I have read through Juliette’s introduction and gave it some thought. I
have several issues to raise. To me, the fundamental shift was away from
the object towards the experience. When digital art first emerged, it
brought with it a new tool set and associated technology. I define the
changes to the creative process as revolutionary and evolutionary.
Evolutionary changes would be digital video editing, digital printmaking
and digital sculpture. Revolutionary change examples include interactive
work, Web-based art and locative art. Not all curators agree with this.
Some say that a print, even though made digitally now, is still a print.
They argue the same with sculpture. I totally disagree.
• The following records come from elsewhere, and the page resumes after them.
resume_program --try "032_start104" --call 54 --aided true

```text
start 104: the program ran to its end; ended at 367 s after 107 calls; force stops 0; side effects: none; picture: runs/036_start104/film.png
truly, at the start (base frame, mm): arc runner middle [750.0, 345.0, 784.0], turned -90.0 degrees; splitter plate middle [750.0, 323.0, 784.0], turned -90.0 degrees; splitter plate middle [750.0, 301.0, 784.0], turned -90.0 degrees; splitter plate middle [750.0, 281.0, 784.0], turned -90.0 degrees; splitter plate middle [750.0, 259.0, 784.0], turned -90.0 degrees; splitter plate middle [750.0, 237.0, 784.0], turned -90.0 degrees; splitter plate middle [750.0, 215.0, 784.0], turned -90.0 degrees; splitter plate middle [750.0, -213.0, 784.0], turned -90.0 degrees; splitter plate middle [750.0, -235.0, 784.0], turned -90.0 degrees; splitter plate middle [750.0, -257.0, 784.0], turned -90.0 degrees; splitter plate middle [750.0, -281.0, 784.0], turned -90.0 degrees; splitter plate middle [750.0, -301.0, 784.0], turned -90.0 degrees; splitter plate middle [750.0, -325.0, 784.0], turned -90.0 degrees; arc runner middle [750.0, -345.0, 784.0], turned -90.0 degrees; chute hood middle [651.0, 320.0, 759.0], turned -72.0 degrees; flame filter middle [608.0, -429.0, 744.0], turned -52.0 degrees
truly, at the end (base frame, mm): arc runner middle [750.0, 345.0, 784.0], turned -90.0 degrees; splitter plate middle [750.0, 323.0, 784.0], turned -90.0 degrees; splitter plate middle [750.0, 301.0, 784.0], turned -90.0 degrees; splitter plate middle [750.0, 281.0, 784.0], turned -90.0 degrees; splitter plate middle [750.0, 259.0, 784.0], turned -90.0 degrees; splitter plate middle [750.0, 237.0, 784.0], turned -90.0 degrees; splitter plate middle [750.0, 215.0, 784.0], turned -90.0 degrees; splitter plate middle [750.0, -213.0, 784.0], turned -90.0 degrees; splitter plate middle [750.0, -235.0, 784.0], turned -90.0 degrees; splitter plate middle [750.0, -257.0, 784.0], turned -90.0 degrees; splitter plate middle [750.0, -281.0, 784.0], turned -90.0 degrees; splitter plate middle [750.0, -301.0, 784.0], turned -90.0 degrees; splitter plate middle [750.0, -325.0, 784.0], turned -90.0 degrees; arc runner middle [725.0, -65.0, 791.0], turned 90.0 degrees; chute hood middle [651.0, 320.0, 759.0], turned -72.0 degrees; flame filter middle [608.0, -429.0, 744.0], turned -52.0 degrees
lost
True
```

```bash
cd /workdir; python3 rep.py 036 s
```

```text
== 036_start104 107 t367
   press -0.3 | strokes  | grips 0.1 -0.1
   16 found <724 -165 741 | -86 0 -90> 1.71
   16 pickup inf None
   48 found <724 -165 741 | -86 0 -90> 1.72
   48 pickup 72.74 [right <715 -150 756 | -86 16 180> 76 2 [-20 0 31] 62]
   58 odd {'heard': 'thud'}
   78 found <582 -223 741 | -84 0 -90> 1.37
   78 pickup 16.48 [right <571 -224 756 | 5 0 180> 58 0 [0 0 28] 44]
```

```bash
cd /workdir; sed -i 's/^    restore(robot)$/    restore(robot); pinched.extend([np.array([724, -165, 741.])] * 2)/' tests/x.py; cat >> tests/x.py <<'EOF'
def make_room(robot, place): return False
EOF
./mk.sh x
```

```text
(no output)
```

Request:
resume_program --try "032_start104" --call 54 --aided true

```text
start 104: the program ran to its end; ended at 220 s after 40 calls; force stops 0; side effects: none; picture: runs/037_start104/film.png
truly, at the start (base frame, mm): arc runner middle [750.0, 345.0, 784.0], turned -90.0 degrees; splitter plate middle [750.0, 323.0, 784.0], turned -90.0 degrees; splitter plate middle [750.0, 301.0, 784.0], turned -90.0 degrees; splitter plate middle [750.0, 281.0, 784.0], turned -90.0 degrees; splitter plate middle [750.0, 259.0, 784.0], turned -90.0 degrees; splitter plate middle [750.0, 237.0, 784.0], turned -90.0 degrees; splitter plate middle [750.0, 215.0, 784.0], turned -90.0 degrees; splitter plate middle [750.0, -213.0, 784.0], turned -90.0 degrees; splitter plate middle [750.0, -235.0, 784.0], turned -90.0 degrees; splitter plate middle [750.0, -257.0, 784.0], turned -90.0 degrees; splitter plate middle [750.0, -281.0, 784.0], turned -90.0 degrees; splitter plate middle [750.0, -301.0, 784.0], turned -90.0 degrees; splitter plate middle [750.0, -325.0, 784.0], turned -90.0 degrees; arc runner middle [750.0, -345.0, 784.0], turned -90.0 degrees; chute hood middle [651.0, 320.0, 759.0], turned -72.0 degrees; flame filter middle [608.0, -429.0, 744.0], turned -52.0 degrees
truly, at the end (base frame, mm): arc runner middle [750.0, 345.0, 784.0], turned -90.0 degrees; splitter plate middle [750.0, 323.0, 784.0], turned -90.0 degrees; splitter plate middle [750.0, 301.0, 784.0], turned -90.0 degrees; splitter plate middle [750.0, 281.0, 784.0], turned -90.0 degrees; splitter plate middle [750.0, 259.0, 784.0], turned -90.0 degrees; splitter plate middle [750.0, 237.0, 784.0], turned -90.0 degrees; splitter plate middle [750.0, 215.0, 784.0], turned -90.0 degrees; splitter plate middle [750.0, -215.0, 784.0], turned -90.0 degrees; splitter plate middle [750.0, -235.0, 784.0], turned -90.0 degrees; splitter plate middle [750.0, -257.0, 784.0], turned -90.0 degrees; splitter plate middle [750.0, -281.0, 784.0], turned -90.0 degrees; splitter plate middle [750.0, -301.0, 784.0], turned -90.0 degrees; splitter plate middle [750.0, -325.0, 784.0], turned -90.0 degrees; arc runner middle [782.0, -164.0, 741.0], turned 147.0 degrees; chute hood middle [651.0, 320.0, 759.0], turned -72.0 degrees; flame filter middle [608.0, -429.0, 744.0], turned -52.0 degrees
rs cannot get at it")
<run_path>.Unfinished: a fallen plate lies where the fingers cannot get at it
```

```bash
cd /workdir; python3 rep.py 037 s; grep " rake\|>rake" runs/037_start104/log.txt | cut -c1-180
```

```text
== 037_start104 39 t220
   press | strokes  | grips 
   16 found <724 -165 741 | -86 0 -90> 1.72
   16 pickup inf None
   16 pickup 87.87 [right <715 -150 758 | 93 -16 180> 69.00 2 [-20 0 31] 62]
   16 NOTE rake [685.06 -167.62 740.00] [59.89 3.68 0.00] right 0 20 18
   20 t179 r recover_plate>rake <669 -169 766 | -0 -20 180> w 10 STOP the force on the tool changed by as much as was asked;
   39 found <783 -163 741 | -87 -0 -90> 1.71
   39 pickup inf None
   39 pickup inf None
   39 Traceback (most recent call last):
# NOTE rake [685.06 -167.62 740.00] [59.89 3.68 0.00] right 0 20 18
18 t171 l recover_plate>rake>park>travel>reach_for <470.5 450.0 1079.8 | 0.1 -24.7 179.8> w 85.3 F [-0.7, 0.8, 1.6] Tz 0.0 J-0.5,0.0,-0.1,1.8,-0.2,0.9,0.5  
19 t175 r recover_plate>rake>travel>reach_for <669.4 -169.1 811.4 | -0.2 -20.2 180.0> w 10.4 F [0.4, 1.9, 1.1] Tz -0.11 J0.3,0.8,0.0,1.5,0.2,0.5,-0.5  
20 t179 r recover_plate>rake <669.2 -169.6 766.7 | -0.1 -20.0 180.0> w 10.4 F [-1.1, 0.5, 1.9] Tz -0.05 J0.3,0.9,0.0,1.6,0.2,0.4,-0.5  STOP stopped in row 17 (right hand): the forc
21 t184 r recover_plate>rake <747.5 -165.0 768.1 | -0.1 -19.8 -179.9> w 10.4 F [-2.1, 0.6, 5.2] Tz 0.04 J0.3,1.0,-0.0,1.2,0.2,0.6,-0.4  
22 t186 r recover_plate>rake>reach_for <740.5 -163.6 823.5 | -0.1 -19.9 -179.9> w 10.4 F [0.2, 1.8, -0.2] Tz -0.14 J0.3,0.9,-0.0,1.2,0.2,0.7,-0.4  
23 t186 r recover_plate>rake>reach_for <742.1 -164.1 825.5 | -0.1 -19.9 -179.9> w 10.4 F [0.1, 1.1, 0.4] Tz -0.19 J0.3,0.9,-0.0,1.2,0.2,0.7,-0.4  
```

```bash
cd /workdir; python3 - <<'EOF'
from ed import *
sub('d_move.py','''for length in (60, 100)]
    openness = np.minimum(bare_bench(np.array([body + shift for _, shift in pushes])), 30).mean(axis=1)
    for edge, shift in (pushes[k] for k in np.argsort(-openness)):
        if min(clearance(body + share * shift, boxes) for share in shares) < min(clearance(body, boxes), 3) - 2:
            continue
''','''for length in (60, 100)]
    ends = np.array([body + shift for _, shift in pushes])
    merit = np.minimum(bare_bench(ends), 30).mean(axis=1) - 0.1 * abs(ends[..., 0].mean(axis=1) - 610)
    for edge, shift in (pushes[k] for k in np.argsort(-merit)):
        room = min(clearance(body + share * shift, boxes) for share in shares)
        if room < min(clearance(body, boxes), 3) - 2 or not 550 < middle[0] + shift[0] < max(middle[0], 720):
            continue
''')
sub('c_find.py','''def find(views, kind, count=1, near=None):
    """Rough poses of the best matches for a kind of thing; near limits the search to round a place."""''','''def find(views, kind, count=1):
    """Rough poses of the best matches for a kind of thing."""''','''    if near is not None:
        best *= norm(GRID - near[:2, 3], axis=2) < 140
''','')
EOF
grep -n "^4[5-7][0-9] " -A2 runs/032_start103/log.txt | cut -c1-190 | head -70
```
Image making and
sculpture have been fundamentally altered through the use of new
technologies and the content has new potential. I thought Juliette raised
some good points about site-specific work. This brings documentation to the
forefront as a way to archive the work. This also ties in with the
expansion of the art space from museums, galleries and public art to new
and unique venues, i.e. Web-based work and locative art. I have curated the
New York Digital Salon and there are significant differences in how people
from different cultures and of multiple generations experience art. My
final argument is the blurring of the border between art and science. To
me, scientific visualization is not art unless the elements that compose
the artwork are created with an aesthetic intent. Just because scientific
visualization looks “cool” does not make it art. I kept this brief, but
those are some of my concerns. It is difficult to pin down an exact
definition of “process-based art” because it is in the process of defining
itself. For me, the fundamental issue is the contrast between the art
object and the aesthetic experience of this form of art.